Friday, January 30, 2009

Disturbing grace

Perhaps another and more troubling way in which God's grace is not comfortable is that it will not allow me to settle for being as good as I am. We sometimes think that because God is gracious - because he does not ultimately treat me as my sins deserve - I can just be content with who I am. In actual fact, I think that God's grace creates radical discontent with who I am. Let's explore.

Imagine that my relationship with God were governed by law - whether that is morality or religion or whatever. Any system that works by laying down a standard and then calling me to keep it. We could illustrate that system as being like a ladder: each individual command or ritual or good deed is a rung on the ladder, and at the top is righteousness and peace with God. So, there I am climbing.

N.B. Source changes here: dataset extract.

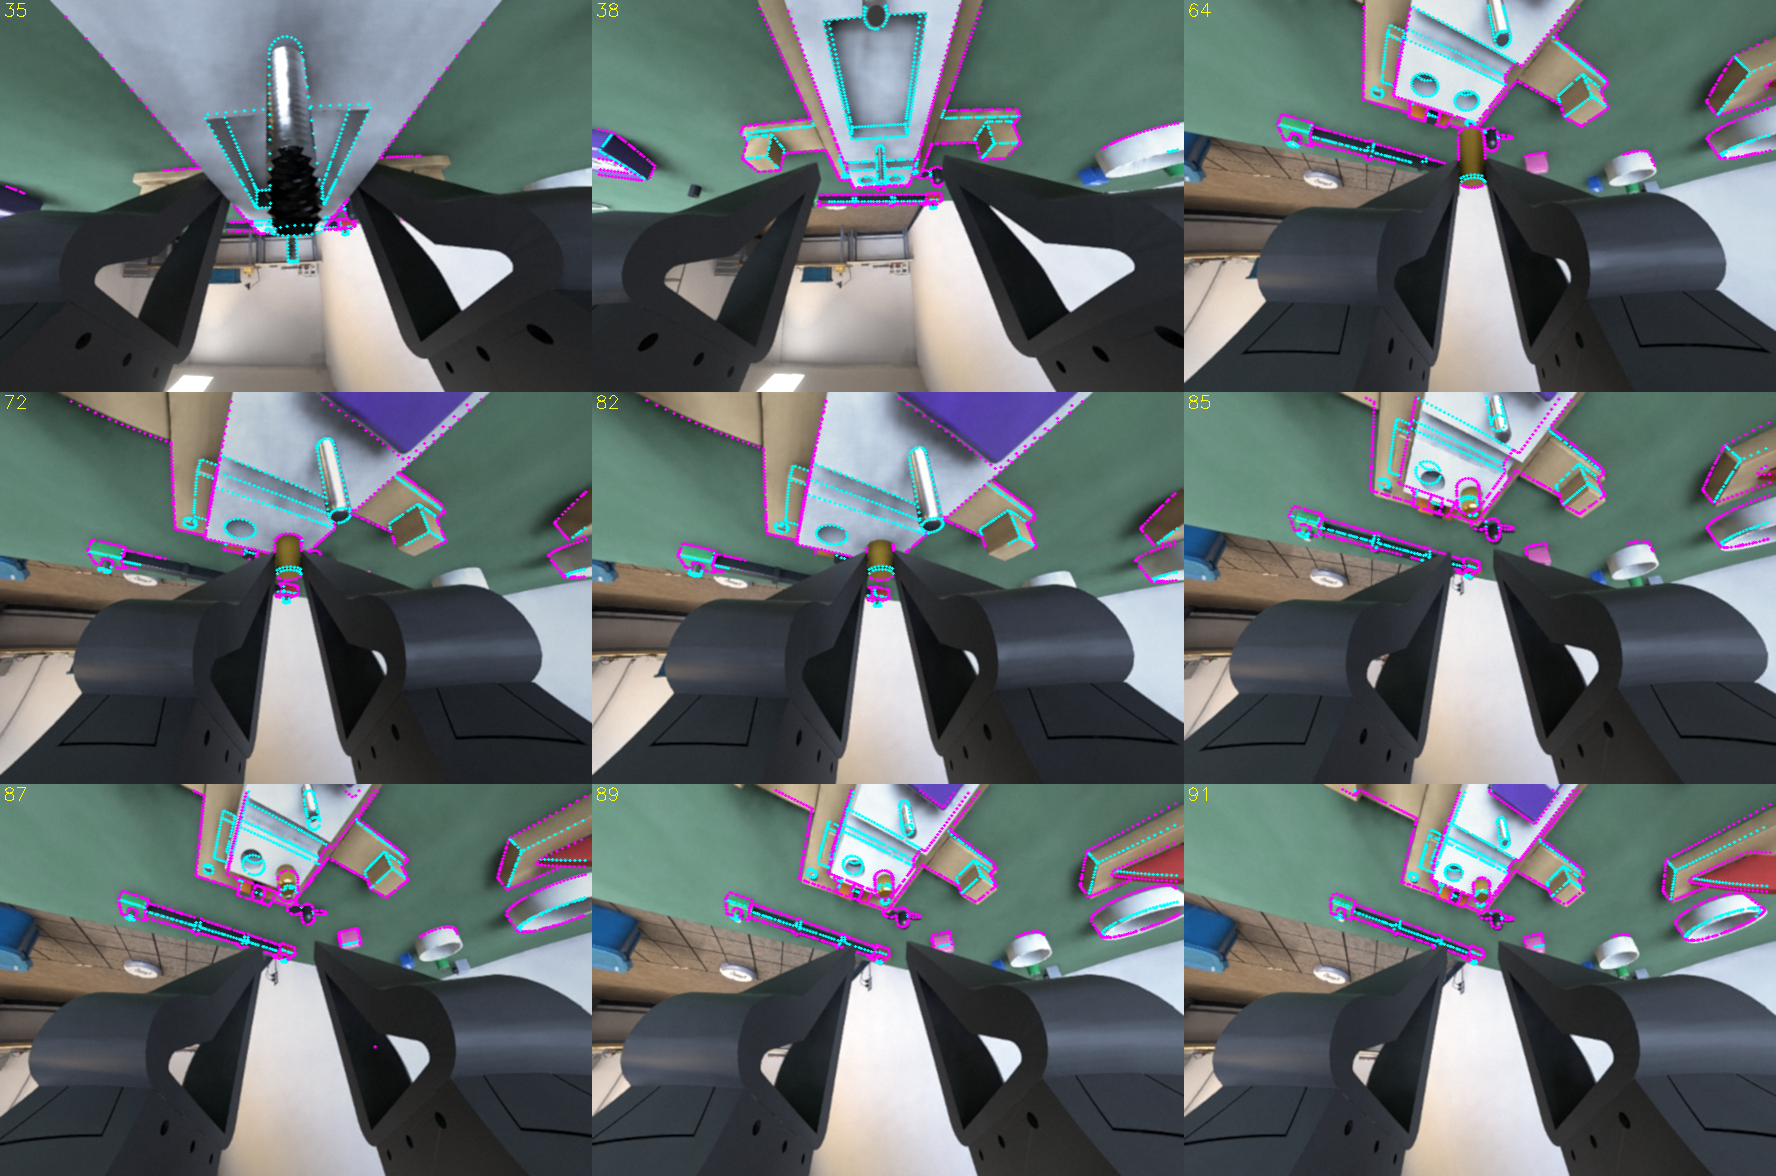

And I sin. I fail in some way. What do I do? Well, I could despair. Yes, certainly I could do that. But I might do something else instead. I might say "well, I guess I'm not there yet. But at least I'm trying, and I'll do better next time". Now, that might call forth a mighty effort from me to do better - I might really try to scramble on to the next rung of the ladder. But I haven't been challenged to my core. I am essentially content with who I am. Not having completed the project of righteousness is okay; I have the rest of my life to do better. The system of law allows me to think that I can improve myself, and therefore allows me to think that perhaps this failure is just a product of the stage of self-improvement that I am currently at. I will grow out of it.

Grace challenges me much more radically when I sin. Because grace doesn't give me a ladder to climb. Rather, it tells me that what I have just done is impossible.

It is impossible for you to sin if you are a Christian. You died to sin - how can you live in it any longer? You have been raised with Christ - how can you wallow in the grave of sin? You have been redeemed - how can you still be a slave? You are seated with Christ in the heavenly places - how can you be dirtying yourself with the earth? Not possible.

And yet, here I am. I sinned. And I cannot say "well, I will get better. This is just my adolescence as a Christian. In future, this won't happen, because from now on it is onward and upward". I am already up as high as can be: perfected in Christ. Therefore, that sin cannot be me - not the me as God sees me, not the me as I am called to see myself in faith. Am I so radically divided against myself? Can I, in that case, hope to stand?

How God's grace disturbs me, even as it comforts me!